MongoDB
This section provides a step-by-step guide on integrating MongoDB with Acceldata's Data Observability Cloud (ADOC). MongoDB, a popular NoSQL database, can be monitored and managed efficiently using ADOC's comprehensive tools.
Prerequisites
- A running MongoDB instance.
- Access credentials for MongoDB.
- ADOC installed and set up.
Add as Data Source
Navigate and select the Register icon from the left pane.
In the Data Source tab click on the Add Data Source button.
Select MongoDB from the list of available data sources.
Enter the MongoDB connection details:
- Host: The address of the MongoDB Server
- Port: The Port number of MongoDB
- Username : Your MongoDB username
- Password : Your MongoDB password
Click on Test Connection to verify the details
Click Next. The Observability Setup page is displayed.

- Provide the Database Name of the MongoDB databases to be monitored by ADOC. To add multiple databases, click +.
- Enable Crawler Execution Schedule: Turn on this toggle switch to select a time tag and time zone to schedule the execution of crawlers for Data Reliability.
- Click Submit to complete the integration process.
You have successfully integrated MongoDB with ADOC. You can now monitor and manage your MongoDB data efficiently using ADOC’s powerful observability tools.
Control Plane Concurrent Connections and Queueing Mechanism
The ADOC Control Plane (CP) now supports a queueing mechanism for managing concurrent connections at the data source level. This feature is aimed at controlling and optimizing the execution of jobs, thereby preventing overload on customer databases and improving system performance and reliability. This guide provides an overview of how concurrent job execution is managed and queued, as well as details on the configuration process for manual and scheduled executions.
Key Features
- Concurrency Control at Datasource Level: Define the maximum number of concurrent jobs allowed for a specific data source.
- Queueing Mechanism for Jobs: Introduce a queueing mechanism to manage jobs that exceed the configured concurrency limit, ensuring smooth execution without overloading the database.
- Support for Multiple Job Types: Currently supports data quality, reconciliation, and profiling jobs.
- Flexibility in Slot Allocation: Users can set the number of available slots as per their performance needs.

Concurrency Control and Queueing Mechanism
Why Concurrency Control is Needed?
Previously, no concurrency control existed to manage numerous jobs on the Control Plane. This meant that users may submit a huge number of jobs at once, potentially overflowing their database and causing performance issues or even system breakdowns. The new concurrency management technique ensures that only a fixed number of jobs can run concurrently, with additional jobs queued.
The concurrency control and queueing mechanism has been implemented for SAP Hana data sources. The new feature allows users to set the maximum number of concurrent jobs for a particular data source. If the number of jobs triggered exceeds the defined limit, the remaining jobs are queued until a slot becomes available.
How the Mechanism Works
- Job Slots: Users can define the number of slots available for concurrent job execution for a given data source. For example, if a data source is configured with a maximum of 5 concurrent jobs, only five jobs will run simultaneously.
- Queueing Mechanism: If more than five jobs are triggered, the excess jobs are moved to a queue and marked as "waiting." As soon as a running job completes, a slot is freed, and a job from the queue is picked for execution.
- Slot Monitoring: A background service continuously monitors the availability of job slots, checking every minute to see if a queued job can be started.
Configuration
Setting Concurrent Job Limits
When configuring a new data source or editing an existing one, users have the option to enable job concurrency control. By default, this setting is disabled, but it can be enabled, and users can set the Maximum Slots to define how many jobs can run concurrently.
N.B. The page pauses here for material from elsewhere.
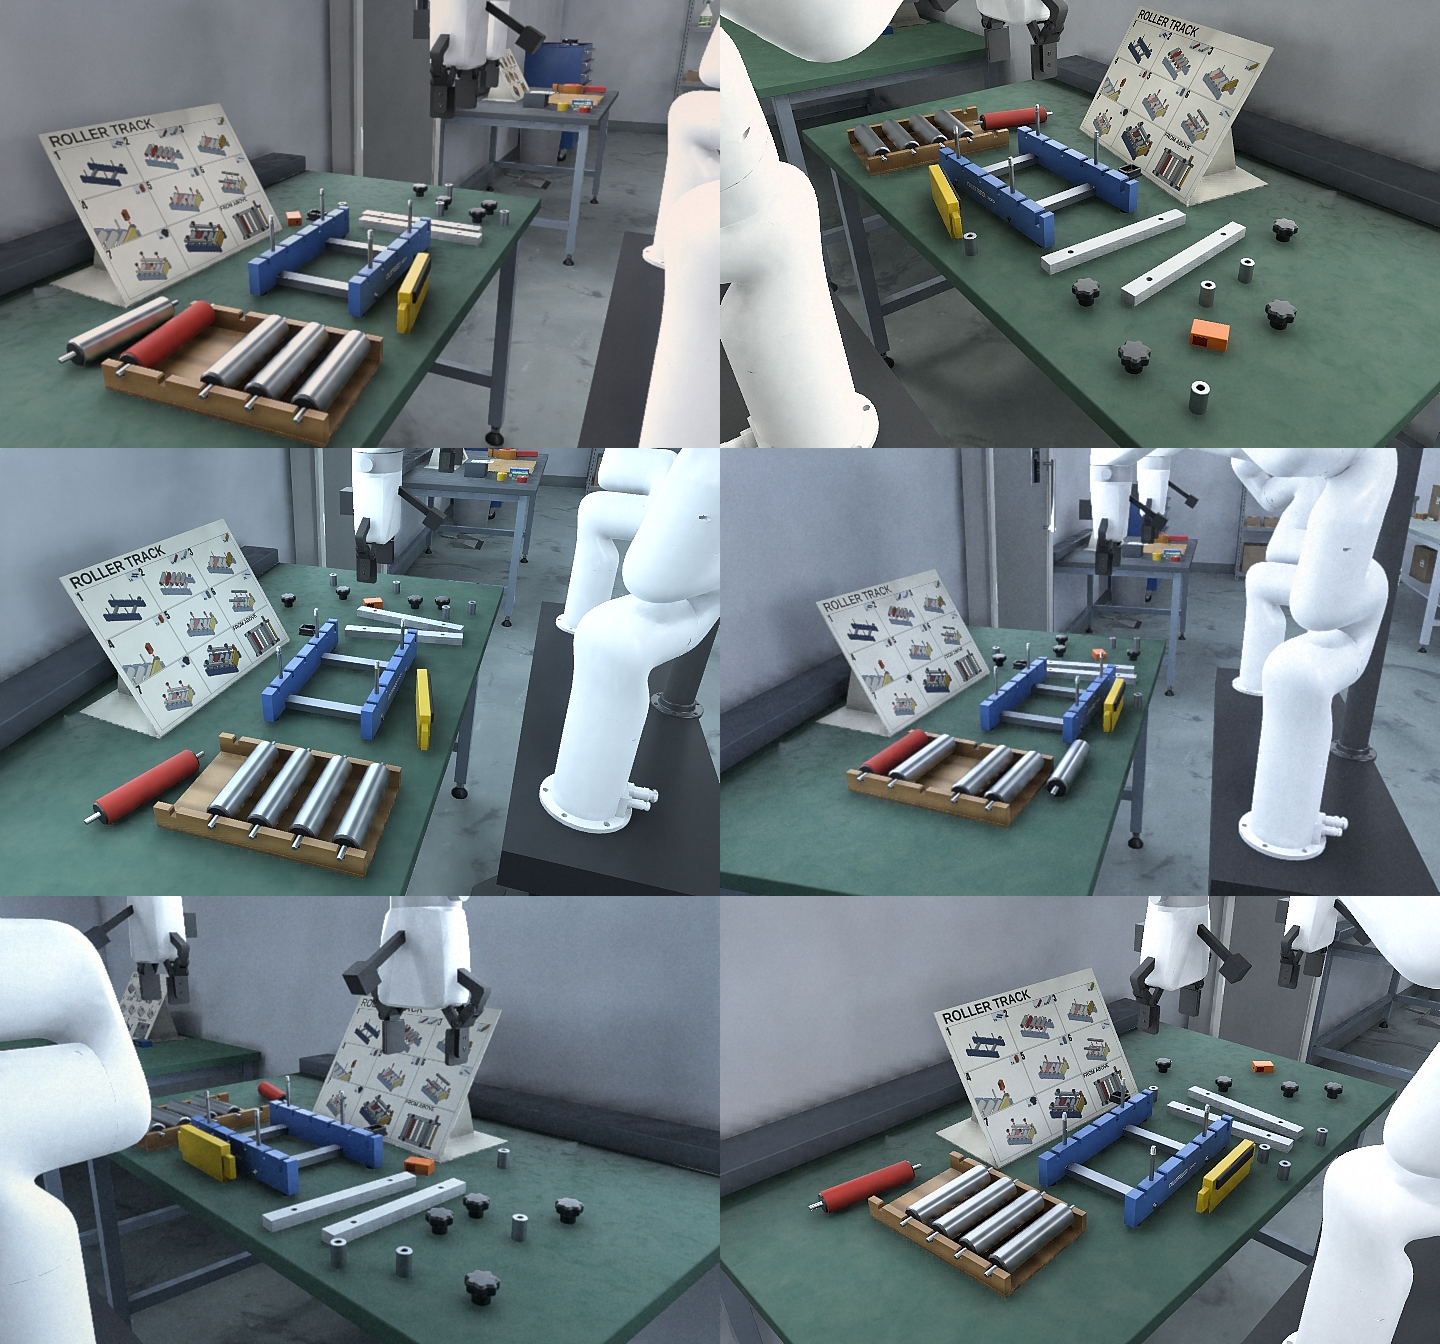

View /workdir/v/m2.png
Steps to Configure Job Concurrency:
- Navigate to the data source configuration page.
- Enable Job Concurrency Control by toggling the setting.
- Enter the number of slots (e.g., 1, 5, 10) that should be available for concurrent job execution.
- Save the configuration.
- Slot Setting: Suppose a user sets the Maximum Slots to 1 for a particular data source.
- Job Submission: The user then triggers three profiling jobs simultaneously.
- Queueing: Only one job will start immediately. The remaining two jobs are queued, and their status is shown as waiting.
- Slot Release: Once the first job completes, a slot is released, and the next job in the queue is started.
Benefits
- Prevents Overload: By limiting the number of concurrent jobs, the feature helps prevent overloading of customer databases, thus maintaining performance and avoiding potential crashes.
- Flexible Configuration: Users can adjust the number of concurrent slots based on their performance needs, giving them control over the workload being processed.
- Scalable: While this feature is currently implemented for SAP Hana data sources, it can be extended to other data sources such as Snowflake with minimal changes.
The queueing method for concurrent connections at the data source level is critical for maintaining system stability and optimal performance when dealing with multiple task executions. By restricting the amount of concurrent jobs and implementing a queueing system, the Control Plane may effectively manage workloads without overflowing the database.